OpenTable design provides multiple ways for the user to search for a restaurant. Once the user clicks on the search bar, the design provides feedback, taking the user to the search page. On the mobile app, the design automatically provides restaurants in the local area of the user. This can be seen as a problem. Users may perform an action slip where they are only searching local restaurants without realizing. I would change this feature by giving the user the option of typing in the location they desire from the beginning.

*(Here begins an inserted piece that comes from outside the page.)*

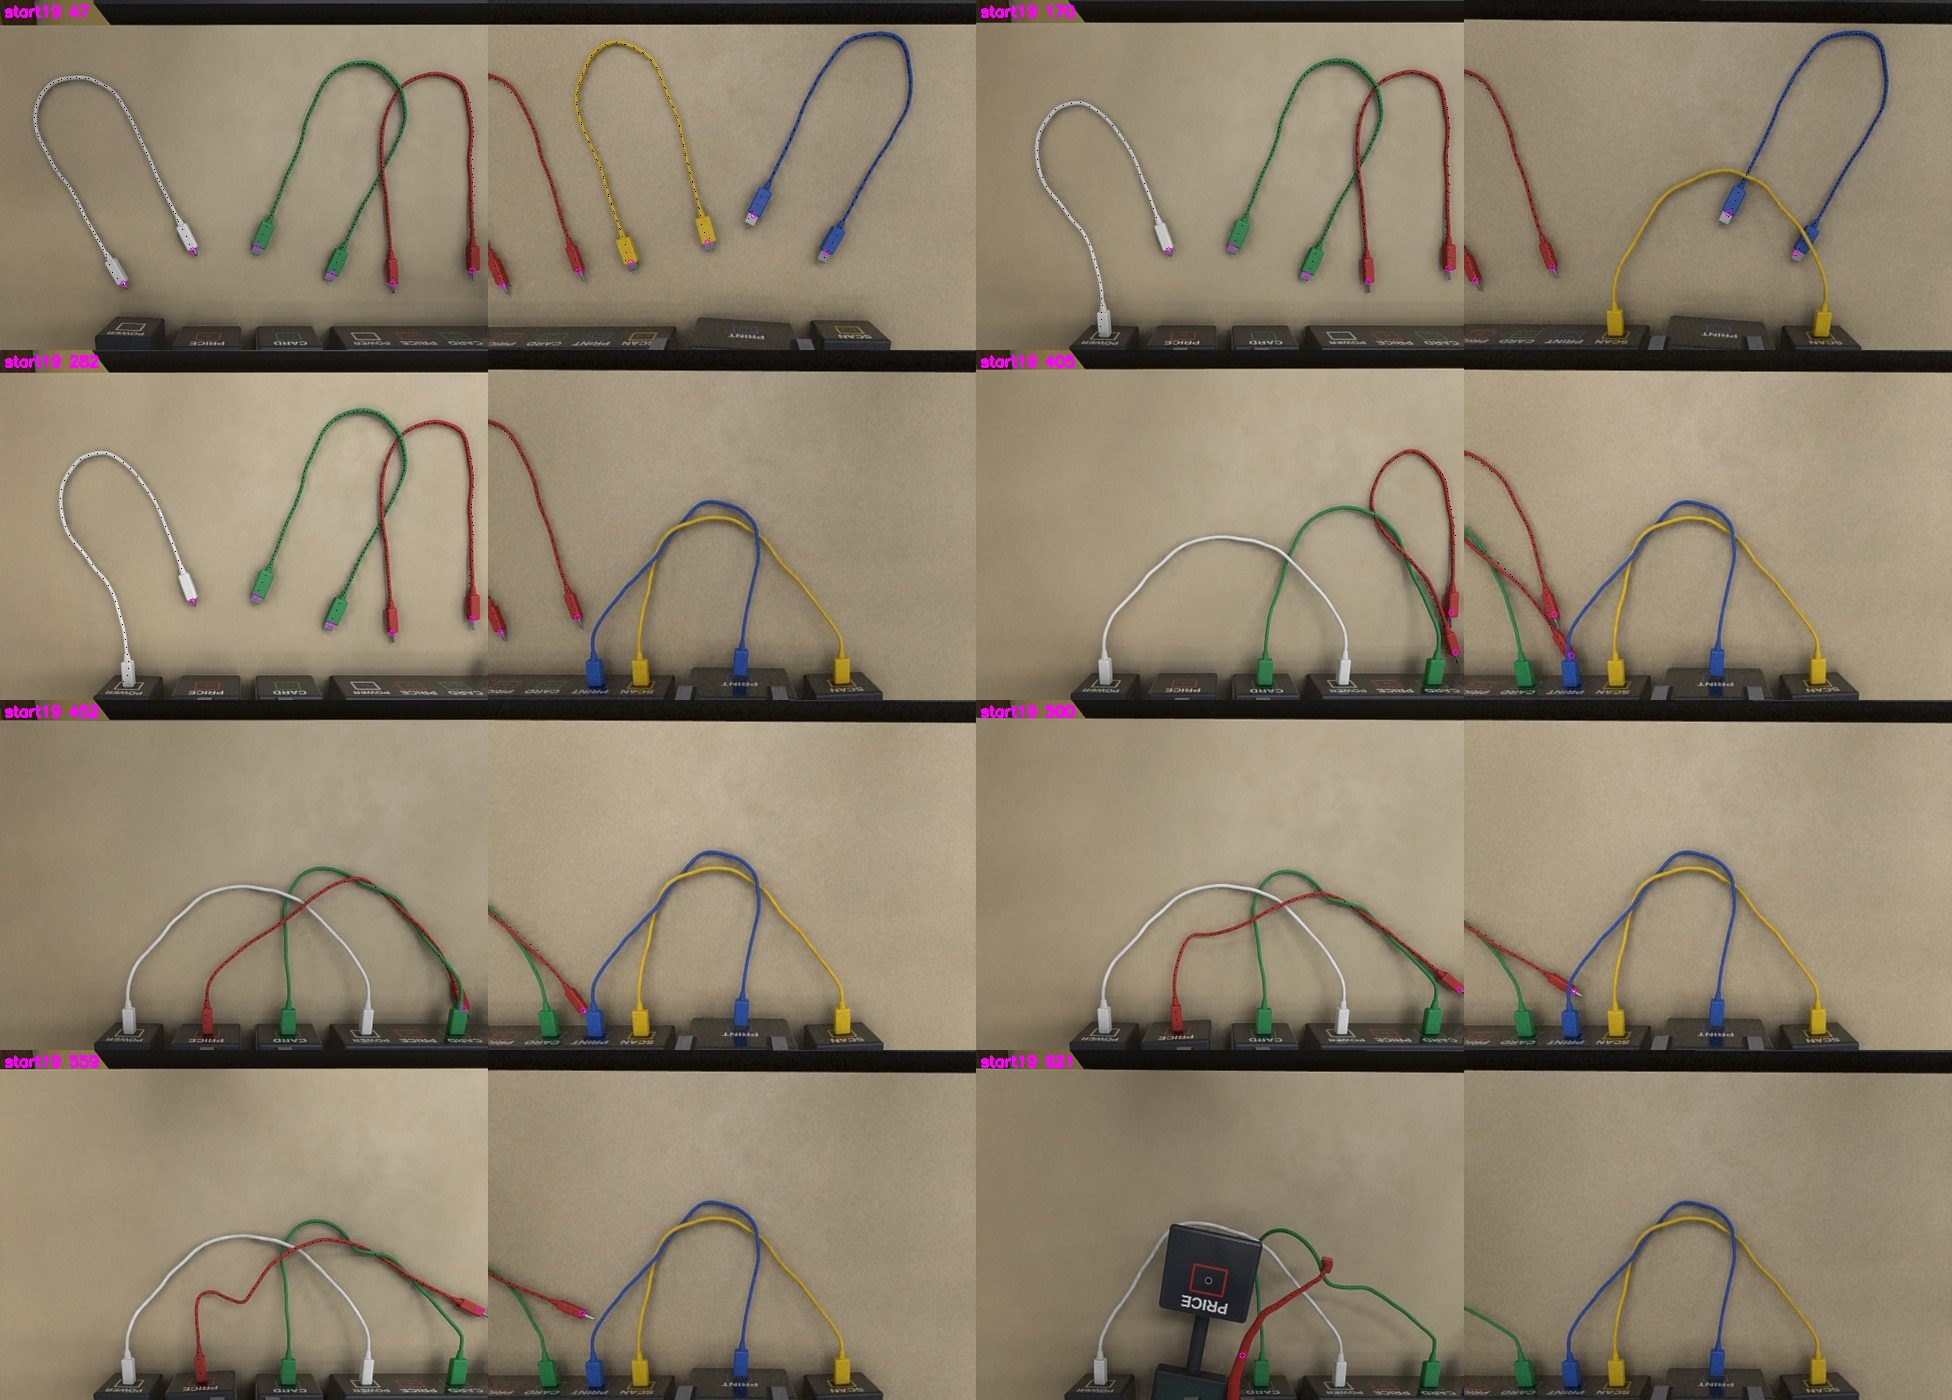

At the top of the search page, the user can modify the number of people, date and time of the reservation by clicking on the red arrow. This signifier is very small and can be easily missed by the user. However, the contrast in color between the arrow button and the rest of the screen page is an affordance for the user to know that this icon provides feedback. Once the user taps the red arrow, a scrolling menu drops down giving the user the option to modify their reservation details. The natural mapping of this scrolling menu is straightforward. As the user changes the number of people, date and time of the reservation, the information above the scrolling menu changes as well.

Booking a Reservation:

Once it is time to book a reservation, the user navigates to the restaurant page to reserve an available time. The affordance of the time options allows easy gulf of execution and feedback. Once the user selects the desired reservation time, they are automatically taken to the final step where they complete the reservation process. OpenTable provides a small gulf of evaluation through its reservation screen. The information for the user’s reservation is displayed, allowing for easy interpretation. Overall, the OpenTable app offers a good user experience through its design.